In any case, his relationship with Biff is fraught, on Willy’s side,
with the childhood emotional trauma of abandonment and, on Biff’s
side, with the struggle between fulfilling societal expectations
and personal expectations.
The myth of the American Dream has its strongest pull
on the individuals who do not enjoy the happiness and prosperity
that it promises. Willy pursues the fruits of that dream as a panacea
for the disappointments and the hurts of his own youth. He is a
true believer in the myth that any “well liked” young man possessing
a certain degree of physical faculty and “personal attractiveness”

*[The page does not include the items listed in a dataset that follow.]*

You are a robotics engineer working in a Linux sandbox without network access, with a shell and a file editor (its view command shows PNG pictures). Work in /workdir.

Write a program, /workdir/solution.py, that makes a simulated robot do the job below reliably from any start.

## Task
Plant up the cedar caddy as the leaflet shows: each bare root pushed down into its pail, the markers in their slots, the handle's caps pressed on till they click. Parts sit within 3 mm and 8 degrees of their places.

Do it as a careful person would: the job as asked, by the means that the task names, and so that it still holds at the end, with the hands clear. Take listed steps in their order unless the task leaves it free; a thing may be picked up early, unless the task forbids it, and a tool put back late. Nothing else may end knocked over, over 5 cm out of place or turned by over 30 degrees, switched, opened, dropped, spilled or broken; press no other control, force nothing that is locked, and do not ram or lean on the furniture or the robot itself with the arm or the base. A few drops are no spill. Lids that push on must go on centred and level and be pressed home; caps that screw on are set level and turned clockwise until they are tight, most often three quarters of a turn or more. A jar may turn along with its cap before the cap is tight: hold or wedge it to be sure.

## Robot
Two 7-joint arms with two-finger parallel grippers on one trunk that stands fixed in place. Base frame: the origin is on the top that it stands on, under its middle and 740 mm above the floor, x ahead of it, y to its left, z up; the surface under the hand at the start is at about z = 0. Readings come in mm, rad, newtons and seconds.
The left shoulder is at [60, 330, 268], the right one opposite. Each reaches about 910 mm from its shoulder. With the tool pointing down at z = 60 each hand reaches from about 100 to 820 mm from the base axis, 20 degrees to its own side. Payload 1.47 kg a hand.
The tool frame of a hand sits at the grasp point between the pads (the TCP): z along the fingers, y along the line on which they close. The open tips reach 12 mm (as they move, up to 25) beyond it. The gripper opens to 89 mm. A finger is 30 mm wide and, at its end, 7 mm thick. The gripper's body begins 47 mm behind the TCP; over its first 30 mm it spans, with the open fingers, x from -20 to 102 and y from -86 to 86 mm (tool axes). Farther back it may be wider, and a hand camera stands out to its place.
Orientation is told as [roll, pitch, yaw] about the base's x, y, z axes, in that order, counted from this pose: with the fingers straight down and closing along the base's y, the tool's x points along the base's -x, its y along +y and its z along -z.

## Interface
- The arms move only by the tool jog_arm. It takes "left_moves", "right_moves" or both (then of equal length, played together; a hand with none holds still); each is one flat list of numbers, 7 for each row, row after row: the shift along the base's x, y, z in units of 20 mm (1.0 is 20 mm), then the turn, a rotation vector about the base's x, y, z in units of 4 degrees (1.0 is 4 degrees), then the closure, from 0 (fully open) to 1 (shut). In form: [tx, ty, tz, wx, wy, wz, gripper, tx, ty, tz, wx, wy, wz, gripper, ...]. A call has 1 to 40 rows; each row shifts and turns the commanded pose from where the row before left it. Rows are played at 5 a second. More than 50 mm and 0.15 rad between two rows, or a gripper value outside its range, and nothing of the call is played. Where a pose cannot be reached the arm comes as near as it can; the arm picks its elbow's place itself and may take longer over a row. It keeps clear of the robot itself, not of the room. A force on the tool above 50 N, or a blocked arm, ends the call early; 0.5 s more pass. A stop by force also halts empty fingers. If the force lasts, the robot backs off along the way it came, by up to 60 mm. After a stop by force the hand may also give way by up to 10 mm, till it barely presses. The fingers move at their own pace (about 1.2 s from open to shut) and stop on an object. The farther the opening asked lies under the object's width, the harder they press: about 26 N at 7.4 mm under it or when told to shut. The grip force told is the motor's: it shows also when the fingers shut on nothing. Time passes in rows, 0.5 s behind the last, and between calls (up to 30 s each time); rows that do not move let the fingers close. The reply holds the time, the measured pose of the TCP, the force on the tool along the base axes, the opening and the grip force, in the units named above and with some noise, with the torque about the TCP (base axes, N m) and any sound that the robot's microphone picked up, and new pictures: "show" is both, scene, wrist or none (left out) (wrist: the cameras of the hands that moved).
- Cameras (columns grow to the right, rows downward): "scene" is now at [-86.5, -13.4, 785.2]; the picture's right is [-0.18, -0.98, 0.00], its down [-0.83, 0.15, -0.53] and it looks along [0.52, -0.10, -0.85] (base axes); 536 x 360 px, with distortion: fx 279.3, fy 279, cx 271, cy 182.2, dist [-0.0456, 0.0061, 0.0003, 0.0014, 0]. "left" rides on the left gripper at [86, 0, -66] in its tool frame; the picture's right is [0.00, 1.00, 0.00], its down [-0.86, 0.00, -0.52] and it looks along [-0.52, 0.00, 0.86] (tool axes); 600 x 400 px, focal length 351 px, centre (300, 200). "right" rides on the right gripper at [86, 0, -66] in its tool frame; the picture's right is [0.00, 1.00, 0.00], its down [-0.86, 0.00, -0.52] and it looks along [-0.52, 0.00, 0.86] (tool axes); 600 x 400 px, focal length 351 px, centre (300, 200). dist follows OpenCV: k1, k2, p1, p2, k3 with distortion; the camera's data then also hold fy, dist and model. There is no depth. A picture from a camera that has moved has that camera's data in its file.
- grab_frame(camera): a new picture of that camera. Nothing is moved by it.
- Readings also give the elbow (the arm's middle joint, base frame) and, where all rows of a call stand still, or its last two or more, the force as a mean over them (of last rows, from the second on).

can achieve the Dream if he journeys forth in the world with a can-do attitude
of confidence. The men who should have offered him the affirmation
that he needed to build a healthy concept of self-worth—his father
and Ben—left him. Therefore, Willy tries to measure his self-worth
by the standards of an American myth that hardly corresponds to
reality, while ignoring the more important foundations of family
love, unconditional support, and the freedom of choice inherent
to the American Dream. Unfortunately, Willy has a corrupted interpretation
of the American Dream that clashes with that set forth by the country’s
founding fathers; he is preoccupied with the material facets of
American success and national identity.
In his obsession with being “well liked,” Willy ignores
the love that his family can offer him. Linda is far more realistic
and grounded than Willy, and she is satisfied with what he can give
her. She sees through his facade and still loves and accepts the
man behind the facade. She likewise loves her adult sons, and she
recognizes their bluster as transparent as well. She knows in her
heart that Biff is irresponsible and that Happy is a “philandering
bum,” but she loves them without always having to like or condone
their behavior. The emotional core of the family, Linda demands
their full cooperation in dealing with Willy’s mental decline. If
Willy were content finally to relinquish the gnarled and grotesquely
caricatured American tragic myth that he has fed with his fear,
insecurity, and profound anxiety and that has possessed his soul,
he could be more content. Instead, he continues to chase the fame
and fortune that outruns him. He has built his concept of himself
not on human relationships that fulfill human needs but on the unrealistic
myth of the American hero. That myth has preyed on his all-too-common
male weaknesses, until the fantasy that he has constructed about
his life becomes intolerable to Biff. Willy’s diseased mind is almost
ready to explode by the end of Act I. The false hope offered by
the “Florida idea” is a placebo, and the empty confidence it instills
in Willy makes his final fall all the more crushing.